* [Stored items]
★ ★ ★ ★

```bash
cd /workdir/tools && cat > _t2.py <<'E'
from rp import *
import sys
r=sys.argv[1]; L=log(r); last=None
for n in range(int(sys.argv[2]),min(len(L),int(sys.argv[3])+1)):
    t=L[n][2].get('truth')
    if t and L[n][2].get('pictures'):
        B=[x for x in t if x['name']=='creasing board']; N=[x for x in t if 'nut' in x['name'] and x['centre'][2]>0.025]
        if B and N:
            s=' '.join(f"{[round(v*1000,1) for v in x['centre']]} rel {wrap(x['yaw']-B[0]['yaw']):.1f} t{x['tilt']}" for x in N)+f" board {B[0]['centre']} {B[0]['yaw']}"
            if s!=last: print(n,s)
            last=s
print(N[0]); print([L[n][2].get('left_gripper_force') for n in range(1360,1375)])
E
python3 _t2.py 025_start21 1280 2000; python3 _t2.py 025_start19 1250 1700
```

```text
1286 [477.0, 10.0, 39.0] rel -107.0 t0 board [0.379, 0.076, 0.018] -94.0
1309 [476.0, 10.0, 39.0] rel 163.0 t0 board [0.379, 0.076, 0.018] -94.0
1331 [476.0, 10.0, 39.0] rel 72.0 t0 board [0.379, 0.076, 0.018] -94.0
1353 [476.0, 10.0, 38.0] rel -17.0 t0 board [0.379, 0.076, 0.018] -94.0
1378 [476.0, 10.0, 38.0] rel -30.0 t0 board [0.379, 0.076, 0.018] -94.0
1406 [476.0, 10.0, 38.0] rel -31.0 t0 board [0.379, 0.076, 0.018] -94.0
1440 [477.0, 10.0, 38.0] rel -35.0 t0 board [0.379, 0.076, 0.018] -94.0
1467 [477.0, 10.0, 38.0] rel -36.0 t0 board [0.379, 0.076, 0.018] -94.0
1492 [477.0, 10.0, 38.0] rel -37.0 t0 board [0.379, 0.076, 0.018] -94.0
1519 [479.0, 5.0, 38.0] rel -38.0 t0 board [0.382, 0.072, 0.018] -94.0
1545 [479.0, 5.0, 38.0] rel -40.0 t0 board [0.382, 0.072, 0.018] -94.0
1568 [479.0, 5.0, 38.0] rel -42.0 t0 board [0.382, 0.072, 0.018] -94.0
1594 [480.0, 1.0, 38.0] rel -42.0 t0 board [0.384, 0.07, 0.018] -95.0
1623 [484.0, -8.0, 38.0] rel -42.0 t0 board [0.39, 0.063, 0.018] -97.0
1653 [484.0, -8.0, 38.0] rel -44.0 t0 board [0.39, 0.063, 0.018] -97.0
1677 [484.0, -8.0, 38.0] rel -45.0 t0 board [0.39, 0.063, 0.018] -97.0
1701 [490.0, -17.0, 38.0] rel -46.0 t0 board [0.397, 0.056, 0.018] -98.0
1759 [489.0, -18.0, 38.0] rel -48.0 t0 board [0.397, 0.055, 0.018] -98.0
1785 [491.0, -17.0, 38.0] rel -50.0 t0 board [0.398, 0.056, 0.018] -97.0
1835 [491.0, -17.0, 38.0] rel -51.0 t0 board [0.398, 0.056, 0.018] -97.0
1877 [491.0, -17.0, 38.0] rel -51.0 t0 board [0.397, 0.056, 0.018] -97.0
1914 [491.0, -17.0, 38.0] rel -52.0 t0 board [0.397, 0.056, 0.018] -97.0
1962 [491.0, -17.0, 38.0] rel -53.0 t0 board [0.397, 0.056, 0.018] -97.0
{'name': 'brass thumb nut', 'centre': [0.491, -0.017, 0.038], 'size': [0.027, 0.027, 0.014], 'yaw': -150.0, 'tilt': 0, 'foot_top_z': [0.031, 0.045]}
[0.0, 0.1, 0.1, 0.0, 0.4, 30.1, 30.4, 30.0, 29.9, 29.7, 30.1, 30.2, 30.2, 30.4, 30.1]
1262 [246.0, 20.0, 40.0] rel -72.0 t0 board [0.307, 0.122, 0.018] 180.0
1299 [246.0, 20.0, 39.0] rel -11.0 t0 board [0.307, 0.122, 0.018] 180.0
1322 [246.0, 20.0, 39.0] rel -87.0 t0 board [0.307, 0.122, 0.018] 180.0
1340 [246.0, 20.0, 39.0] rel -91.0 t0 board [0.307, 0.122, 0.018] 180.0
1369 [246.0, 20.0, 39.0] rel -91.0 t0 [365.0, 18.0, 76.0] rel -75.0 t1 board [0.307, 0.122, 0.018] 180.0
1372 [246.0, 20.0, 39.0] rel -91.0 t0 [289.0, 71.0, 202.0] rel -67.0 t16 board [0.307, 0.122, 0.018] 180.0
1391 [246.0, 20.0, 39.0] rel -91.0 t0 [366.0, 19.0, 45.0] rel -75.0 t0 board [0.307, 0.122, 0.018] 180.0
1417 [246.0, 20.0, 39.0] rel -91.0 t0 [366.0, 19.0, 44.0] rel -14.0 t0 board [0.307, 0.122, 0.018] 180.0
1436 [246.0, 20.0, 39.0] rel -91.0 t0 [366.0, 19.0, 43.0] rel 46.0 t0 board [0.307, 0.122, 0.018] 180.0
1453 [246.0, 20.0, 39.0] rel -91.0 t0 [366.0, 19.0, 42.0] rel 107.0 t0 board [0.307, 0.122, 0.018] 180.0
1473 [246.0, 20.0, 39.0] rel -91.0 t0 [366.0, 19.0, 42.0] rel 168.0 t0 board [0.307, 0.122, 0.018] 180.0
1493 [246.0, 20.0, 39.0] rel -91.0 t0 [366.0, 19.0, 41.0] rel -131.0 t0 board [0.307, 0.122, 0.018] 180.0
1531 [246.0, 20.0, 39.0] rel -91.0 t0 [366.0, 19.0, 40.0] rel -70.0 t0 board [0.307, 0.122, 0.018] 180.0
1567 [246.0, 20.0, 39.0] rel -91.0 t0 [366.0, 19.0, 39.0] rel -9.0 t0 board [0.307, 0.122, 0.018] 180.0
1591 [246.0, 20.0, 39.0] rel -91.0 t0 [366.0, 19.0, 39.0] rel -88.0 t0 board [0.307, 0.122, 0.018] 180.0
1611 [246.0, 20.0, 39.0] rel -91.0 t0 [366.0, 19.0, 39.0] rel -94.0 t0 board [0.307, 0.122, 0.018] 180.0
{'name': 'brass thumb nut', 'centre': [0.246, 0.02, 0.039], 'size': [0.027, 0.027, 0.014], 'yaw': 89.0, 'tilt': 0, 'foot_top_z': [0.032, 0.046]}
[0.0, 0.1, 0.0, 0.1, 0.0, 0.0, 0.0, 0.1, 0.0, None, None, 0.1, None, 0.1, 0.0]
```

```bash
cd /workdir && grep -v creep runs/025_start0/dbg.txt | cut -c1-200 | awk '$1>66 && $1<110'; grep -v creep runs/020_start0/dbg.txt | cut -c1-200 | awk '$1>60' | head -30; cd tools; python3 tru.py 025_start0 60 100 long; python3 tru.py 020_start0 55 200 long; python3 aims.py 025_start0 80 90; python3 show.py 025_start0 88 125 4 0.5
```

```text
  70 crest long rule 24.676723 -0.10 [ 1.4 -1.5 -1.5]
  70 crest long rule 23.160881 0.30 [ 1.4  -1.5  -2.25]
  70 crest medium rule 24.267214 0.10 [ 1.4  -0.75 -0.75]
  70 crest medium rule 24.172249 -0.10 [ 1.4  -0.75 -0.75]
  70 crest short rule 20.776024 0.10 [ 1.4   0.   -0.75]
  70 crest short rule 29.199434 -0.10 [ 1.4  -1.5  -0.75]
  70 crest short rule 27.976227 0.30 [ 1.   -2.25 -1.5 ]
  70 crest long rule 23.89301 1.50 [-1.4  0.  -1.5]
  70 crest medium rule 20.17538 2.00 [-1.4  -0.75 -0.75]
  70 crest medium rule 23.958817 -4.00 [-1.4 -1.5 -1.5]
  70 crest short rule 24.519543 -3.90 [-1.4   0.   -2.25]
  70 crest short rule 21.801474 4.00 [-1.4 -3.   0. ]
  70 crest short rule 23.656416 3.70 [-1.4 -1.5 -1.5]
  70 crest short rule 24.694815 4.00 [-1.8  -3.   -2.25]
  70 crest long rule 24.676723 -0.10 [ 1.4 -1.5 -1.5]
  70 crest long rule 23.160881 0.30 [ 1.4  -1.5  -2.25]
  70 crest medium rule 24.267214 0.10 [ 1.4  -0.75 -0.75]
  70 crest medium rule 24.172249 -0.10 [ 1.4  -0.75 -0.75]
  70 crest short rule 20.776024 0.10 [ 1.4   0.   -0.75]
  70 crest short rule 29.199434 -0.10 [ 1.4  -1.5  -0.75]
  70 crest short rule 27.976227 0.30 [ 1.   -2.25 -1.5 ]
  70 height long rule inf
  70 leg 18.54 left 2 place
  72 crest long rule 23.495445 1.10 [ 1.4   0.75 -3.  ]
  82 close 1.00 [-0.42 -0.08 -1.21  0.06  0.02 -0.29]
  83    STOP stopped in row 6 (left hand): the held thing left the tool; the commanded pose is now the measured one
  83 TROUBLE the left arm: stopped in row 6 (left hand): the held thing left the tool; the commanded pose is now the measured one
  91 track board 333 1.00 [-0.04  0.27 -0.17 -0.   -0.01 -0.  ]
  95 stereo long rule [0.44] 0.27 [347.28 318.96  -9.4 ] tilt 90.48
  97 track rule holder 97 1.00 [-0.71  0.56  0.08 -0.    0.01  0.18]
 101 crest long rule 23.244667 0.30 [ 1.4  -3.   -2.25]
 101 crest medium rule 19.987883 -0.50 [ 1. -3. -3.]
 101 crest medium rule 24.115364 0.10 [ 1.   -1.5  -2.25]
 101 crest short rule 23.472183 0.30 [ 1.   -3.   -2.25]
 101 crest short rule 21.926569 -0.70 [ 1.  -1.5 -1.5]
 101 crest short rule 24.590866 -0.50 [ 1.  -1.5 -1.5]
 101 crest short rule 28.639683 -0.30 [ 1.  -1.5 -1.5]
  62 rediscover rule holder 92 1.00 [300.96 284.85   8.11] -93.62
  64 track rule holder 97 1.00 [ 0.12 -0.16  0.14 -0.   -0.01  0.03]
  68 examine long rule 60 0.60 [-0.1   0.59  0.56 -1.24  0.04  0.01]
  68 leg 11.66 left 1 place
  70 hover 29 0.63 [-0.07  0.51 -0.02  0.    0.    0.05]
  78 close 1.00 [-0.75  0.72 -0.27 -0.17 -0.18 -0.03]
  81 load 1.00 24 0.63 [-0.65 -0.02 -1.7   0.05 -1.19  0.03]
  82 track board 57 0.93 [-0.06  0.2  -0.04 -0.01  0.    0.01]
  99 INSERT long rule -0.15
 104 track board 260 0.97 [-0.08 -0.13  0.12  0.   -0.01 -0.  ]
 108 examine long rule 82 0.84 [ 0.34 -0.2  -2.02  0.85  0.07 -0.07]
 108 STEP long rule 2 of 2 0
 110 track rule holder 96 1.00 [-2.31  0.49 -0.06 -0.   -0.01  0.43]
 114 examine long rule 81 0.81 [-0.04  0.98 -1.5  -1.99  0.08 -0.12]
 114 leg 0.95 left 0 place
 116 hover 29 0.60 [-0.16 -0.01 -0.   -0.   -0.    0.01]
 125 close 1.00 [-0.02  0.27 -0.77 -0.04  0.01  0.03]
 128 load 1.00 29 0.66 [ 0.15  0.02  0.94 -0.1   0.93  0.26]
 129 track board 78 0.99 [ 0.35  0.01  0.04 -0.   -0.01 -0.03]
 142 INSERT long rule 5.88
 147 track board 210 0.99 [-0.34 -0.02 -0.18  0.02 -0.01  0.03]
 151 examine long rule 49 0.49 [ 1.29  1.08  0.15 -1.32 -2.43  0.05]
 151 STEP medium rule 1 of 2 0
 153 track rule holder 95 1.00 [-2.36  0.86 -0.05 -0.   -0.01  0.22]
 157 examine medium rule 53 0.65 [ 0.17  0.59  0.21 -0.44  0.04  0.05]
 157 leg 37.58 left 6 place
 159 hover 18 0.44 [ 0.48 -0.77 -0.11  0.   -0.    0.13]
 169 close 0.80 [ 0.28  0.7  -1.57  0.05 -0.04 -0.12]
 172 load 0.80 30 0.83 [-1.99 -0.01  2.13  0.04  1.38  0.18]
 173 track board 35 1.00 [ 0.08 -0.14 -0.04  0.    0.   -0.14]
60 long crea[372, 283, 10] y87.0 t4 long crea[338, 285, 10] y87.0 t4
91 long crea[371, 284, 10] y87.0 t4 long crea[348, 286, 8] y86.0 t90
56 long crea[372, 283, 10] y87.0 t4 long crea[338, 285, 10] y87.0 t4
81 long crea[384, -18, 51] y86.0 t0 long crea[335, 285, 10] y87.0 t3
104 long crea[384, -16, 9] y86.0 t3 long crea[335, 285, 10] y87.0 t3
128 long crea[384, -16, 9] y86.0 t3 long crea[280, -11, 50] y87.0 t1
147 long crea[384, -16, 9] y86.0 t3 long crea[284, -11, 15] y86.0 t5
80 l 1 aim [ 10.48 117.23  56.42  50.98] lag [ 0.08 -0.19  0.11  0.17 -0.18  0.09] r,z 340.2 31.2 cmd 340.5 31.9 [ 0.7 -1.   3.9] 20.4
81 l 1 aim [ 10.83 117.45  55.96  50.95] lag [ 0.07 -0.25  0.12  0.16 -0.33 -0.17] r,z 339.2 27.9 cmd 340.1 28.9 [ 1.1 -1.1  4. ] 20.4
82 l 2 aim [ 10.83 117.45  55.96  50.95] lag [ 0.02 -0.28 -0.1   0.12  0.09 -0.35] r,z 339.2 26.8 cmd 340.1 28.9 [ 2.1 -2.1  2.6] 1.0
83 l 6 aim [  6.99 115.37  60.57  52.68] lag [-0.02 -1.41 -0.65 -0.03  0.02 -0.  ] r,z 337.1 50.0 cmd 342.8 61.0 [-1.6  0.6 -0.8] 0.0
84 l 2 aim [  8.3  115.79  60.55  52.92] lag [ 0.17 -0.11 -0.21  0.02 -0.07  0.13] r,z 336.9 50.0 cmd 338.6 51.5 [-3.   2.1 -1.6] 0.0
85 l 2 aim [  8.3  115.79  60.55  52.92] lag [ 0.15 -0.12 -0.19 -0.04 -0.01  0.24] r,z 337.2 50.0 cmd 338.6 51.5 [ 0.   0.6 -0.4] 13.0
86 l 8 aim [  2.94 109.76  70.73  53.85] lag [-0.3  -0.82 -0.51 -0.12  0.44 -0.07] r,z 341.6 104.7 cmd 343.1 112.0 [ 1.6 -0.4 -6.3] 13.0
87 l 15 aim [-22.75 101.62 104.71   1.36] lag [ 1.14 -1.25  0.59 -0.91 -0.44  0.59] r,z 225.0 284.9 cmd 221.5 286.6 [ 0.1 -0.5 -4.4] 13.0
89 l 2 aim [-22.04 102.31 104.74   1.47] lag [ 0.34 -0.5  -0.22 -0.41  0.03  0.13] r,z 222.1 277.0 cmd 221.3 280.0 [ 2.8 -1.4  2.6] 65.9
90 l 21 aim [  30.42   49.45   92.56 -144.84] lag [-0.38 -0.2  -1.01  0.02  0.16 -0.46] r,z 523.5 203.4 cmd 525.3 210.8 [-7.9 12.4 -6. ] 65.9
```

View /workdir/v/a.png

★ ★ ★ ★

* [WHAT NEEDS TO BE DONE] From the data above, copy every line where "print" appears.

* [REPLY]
            if s!=last: print(n,s)
print(N[0]); print([L[n][2].get('left_gripper_force') for n in range(1360,1375)])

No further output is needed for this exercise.